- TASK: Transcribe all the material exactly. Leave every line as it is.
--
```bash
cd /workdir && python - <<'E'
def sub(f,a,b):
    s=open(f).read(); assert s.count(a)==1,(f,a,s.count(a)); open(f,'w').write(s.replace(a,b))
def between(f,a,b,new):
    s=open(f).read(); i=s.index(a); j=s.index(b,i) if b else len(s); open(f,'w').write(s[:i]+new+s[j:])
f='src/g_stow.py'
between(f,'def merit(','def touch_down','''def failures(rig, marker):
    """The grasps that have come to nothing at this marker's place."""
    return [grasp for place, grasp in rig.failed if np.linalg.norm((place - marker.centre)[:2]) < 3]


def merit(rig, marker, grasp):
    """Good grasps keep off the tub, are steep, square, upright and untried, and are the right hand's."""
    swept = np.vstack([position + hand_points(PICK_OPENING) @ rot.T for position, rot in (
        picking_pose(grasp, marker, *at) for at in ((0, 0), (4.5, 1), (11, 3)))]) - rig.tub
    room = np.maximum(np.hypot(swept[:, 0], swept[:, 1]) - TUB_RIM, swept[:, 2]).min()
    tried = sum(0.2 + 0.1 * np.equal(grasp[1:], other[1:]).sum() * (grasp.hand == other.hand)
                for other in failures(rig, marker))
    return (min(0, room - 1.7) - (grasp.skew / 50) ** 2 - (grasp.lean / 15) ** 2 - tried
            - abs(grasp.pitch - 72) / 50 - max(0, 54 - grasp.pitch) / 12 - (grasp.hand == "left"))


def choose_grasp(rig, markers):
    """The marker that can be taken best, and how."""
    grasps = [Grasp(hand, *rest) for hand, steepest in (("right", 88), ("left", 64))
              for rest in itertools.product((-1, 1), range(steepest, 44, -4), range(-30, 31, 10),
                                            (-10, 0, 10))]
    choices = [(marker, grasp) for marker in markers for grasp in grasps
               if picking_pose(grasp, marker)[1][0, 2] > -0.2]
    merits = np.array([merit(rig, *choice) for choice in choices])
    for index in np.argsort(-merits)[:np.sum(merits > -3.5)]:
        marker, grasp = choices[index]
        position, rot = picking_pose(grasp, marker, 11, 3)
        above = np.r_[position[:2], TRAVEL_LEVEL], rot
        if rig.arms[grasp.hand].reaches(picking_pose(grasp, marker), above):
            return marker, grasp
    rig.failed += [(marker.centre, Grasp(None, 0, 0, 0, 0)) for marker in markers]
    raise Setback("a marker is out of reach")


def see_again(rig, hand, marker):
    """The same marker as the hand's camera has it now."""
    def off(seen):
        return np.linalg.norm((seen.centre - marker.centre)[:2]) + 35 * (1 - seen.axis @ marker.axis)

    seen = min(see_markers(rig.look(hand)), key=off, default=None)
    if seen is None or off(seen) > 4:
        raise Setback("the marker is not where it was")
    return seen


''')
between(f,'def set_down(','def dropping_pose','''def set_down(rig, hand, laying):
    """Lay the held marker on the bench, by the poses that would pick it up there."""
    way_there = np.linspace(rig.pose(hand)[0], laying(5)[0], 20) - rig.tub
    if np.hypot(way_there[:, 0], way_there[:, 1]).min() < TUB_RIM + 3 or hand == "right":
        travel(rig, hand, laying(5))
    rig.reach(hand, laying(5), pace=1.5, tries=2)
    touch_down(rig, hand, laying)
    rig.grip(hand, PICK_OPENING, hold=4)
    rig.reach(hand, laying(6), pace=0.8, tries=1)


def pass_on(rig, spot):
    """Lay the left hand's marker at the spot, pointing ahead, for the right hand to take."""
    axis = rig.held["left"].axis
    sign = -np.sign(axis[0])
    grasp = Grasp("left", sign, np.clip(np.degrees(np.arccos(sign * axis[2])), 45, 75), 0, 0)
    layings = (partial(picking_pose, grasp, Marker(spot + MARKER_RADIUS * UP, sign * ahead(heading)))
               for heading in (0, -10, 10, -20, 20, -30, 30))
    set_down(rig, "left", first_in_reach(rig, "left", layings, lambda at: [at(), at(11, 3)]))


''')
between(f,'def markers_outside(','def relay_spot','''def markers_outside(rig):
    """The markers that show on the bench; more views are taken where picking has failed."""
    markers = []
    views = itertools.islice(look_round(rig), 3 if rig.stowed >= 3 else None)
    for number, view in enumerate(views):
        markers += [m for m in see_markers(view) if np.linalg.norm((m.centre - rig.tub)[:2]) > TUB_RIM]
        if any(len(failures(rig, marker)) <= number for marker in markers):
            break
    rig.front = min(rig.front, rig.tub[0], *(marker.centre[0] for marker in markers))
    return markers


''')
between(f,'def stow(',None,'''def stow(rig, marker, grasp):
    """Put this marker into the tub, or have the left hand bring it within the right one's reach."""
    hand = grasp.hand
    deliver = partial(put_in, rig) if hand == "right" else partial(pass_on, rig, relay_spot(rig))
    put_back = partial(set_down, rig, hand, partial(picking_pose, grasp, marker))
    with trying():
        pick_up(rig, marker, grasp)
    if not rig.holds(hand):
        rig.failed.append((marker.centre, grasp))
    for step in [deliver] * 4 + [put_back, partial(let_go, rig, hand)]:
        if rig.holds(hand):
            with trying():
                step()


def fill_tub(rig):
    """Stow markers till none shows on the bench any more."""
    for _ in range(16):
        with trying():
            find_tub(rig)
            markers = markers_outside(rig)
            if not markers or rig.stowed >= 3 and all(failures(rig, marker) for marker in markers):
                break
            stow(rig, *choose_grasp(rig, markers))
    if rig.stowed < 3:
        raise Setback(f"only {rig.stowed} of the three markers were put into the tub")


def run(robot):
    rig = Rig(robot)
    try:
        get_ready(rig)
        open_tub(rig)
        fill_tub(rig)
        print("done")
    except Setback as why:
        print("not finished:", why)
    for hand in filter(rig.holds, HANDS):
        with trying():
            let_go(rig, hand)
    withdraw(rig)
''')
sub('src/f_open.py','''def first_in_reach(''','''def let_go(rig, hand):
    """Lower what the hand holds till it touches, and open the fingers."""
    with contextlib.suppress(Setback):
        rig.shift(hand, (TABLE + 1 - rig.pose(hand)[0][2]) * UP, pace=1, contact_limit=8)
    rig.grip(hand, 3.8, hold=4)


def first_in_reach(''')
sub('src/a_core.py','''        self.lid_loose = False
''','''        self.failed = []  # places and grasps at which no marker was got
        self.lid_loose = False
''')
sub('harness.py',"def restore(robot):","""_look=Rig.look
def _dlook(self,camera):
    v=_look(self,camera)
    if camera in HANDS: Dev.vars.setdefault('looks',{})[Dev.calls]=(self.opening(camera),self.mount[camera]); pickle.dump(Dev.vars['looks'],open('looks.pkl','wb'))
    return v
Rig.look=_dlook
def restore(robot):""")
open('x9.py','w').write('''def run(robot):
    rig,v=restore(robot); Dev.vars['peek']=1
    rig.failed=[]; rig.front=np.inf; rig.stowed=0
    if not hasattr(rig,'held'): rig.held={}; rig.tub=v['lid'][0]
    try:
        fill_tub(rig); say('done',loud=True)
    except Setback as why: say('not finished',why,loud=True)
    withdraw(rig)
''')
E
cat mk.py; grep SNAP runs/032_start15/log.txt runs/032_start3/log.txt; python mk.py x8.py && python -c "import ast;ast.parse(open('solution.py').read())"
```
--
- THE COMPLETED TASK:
```bash
cd /workdir && python - <<'E'
def sub(f,a,b):
    s=open(f).read(); assert s.count(a)==1,(f,a,s.count(a)); open(f,'w').write(s.replace(a,b))
def between(f,a,b,new):
    s=open(f).read(); i=s.index(a); j=s.index(b,i) if b else len(s); open(f,'w').write(s[:i]+new+s[j:])
f='src/g_stow.py'
between(f,'def merit(','def touch_down','''def failures(rig, marker):
    """The grasps that have come to nothing at this marker's place."""
    return [grasp for place, grasp in rig.failed if np.linalg.norm((place - marker.centre)[:2]) < 3]


def merit(rig, marker, grasp):
    """Good grasps keep off the tub, are steep, square, upright and untried, and are the right hand's."""
    swept = np.vstack([position + hand_points(PICK_OPENING) @ rot.T for position, rot in (
        picking_pose(grasp, marker, *at) for at in ((0, 0), (4.5, 1), (11, 3)))]) - rig.tub
    room = np.maximum(np.hypot(swept[:, 0], swept[:, 1]) - TUB_RIM, swept[:, 2]).min()
    tried = sum(0.2 + 0.1 * np.equal(grasp[1:], other[1:]).sum() * (grasp.hand == other.hand)
                for other in failures(rig, marker))
    return (min(0, room - 1.7) - (grasp.skew / 50) ** 2 - (grasp.lean / 15) ** 2 - tried
            - abs(grasp.pitch - 72) / 50 - max(0, 54 - grasp.pitch) / 12 - (grasp.hand == "left"))


def choose_grasp(rig, markers):
    """The marker that can be taken best, and how."""
    grasps = [Grasp(hand, *rest) for hand, steepest in (("right", 88), ("left", 64))
              for rest in itertools.product((-1, 1), range(steepest, 44, -4), range(-30, 31, 10),
                                            (-10, 0, 10))]
    choices = [(marker, grasp) for marker in markers for grasp in grasps
               if picking_pose(grasp, marker)[1][0, 2] > -0.2]
    merits = np.array([merit(rig, *choice) for choice in choices])
    for index in np.argsort(-merits)[:np.sum(merits > -3.5)]:
        marker, grasp = choices[index]
        position, rot = picking_pose(grasp, marker, 11, 3)
        above = np.r_[position[:2], TRAVEL_LEVEL], rot
        if rig.arms[grasp.hand].reaches(picking_pose(grasp, marker), above):
            return marker, grasp
    rig.failed += [(marker.centre, Grasp(None, 0, 0, 0, 0)) for marker in markers]
    raise Setback("a marker is out of reach")


def see_again(rig, hand, marker):
    """The same marker as the hand's camera has it now."""
    def off(seen):
        return np.linalg.norm((seen.centre - marker.centre)[:2]) + 35 * (1 - seen.axis @ marker.axis)

    seen = min(see_markers(rig.look(hand)), key=off, default=None)
    if seen is None or off(seen) > 4:
        raise Setback("the marker is not where it was")
    return seen


''')
between(f,'def set_down(','def dropping_pose','''def set_down(rig, hand, laying):
    """Lay the held marker on the bench, by the poses that would pick it up there."""
    way_there = np.linspace(rig.pose(hand)[0], laying(5)[0], 20) - rig.tub
    if np.hypot(way_there[:, 0], way_there[:, 1]).min() < TUB_RIM + 3 or hand == "right":
        travel(rig, hand, laying(5))
    rig.reach(hand, laying(5), pace=1.5, tries=2)
    touch_down(rig, hand, laying)
    rig.grip(hand, PICK_OPENING, hold=4)
    rig.reach(hand, laying(6), pace=0.8, tries=1)


def pass_on(rig, spot):
    """Lay the left hand's marker at the spot, pointing ahead, for the right hand to take."""
    axis = rig.held["left"].axis
    sign = -np.sign(axis[0])
    grasp = Grasp("left", sign, np.clip(np.degrees(np.arccos(sign * axis[2])), 45, 75), 0, 0)
    layings = (partial(picking_pose, grasp, Marker(spot + MARKER_RADIUS * UP, sign * ahead(heading)))
               for heading in (0, -10, 10, -20, 20, -30, 30))
    set_down(rig, "left", first_in_reach(rig, "left", layings, lambda at: [at(), at(11, 3)]))


''')
between(f,'def markers_outside(','def relay_spot','''def markers_outside(rig):
    """The markers that show on the bench; more views are taken where picking has failed."""
    markers = []
    views = itertools.islice(look_round(rig), 3 if rig.stowed >= 3 else None)
    for number, view in enumerate(views):
        markers += [m for m in see_markers(view) if np.linalg.norm((m.centre - rig.tub)[:2]) > TUB_RIM]
        if any(len(failures(rig, marker)) <= number for marker in markers):
            break
    rig.front = min(rig.front, rig.tub[0], *(marker.centre[0] for marker in markers))
    return markers


''')
between(f,'def stow(',None,'''def stow(rig, marker, grasp):
    """Put this marker into the tub, or have the left hand bring it within the right one's reach."""
    hand = grasp.hand
    deliver = partial(put_in, rig) if hand == "right" else partial(pass_on, rig, relay_spot(rig))
    put_back = partial(set_down, rig, hand, partial(picking_pose, grasp, marker))
    with trying():
        pick_up(rig, marker, grasp)
    if not rig.holds(hand):
        rig.failed.append((marker.centre, grasp))
    for step in [deliver] * 4 + [put_back, partial(let_go, rig, hand)]:
        if rig.holds(hand):
            with trying():
                step()


def fill_tub(rig):
    """Stow markers till none shows on the bench any more."""
    for _ in range(16):
        with trying():
            find_tub(rig)
            markers = markers_outside(rig)
            if not markers or rig.stowed >= 3 and all(failures(rig, marker) for marker in markers):
                break
            stow(rig, *choose_grasp(rig, markers))
    if rig.stowed < 3:
        raise Setback(f"only {rig.stowed} of the three markers were put into the tub")


def run(robot):
    rig = Rig(robot)
    try:
        get_ready(rig)
        open_tub(rig)
        fill_tub(rig)
        print("done")
    except Setback as why:
        print("not finished:", why)
    for hand in filter(rig.holds, HANDS):
        with trying():
            let_go(rig, hand)
    withdraw(rig)
''')
sub('src/f_open.py','''def first_in_reach(''','''def let_go(rig, hand):
    """Lower what the hand holds till it touches, and open the fingers."""
    with contextlib.suppress(Setback):
        rig.shift(hand, (TABLE + 1 - rig.pose(hand)[0][2]) * UP, pace=1, contact_limit=8)
    rig.grip(hand, 3.8, hold=4)


def first_in_reach(''')
sub('src/a_core.py','''        self.lid_loose = False
''','''        self.failed = []  # places and grasps at which no marker was got
        self.lid_loose = False
''')
sub('harness.py',"def restore(robot):","""_look=Rig.look
def _dlook(self,camera):
    v=_look(self,camera)
    if camera in HANDS: Dev.vars.setdefault('looks',{})[Dev.calls]=(self.opening(camera),self.mount[camera]); pickle.dump(Dev.vars['looks'],open('looks.pkl','wb'))
    return v
Rig.look=_dlook
def restore(robot):""")
open('x9.py','w').write('''def run(robot):
    rig,v=restore(robot); Dev.vars['peek']=1
    rig.failed=[]; rig.front=np.inf; rig.stowed=0
    if not hasattr(rig,'held'): rig.held={}; rig.tub=v['lid'][0]
    try:
        fill_tub(rig); say('done',loud=True)
    except Setback as why: say('not finished',why,loud=True)
    withdraw(rig)
''')
E
cat mk.py; grep SNAP runs/032_start15/log.txt runs/032_start3/log.txt; python mk.py x8.py && python -c "import ast;ast.parse(open('solution.py').read())"
```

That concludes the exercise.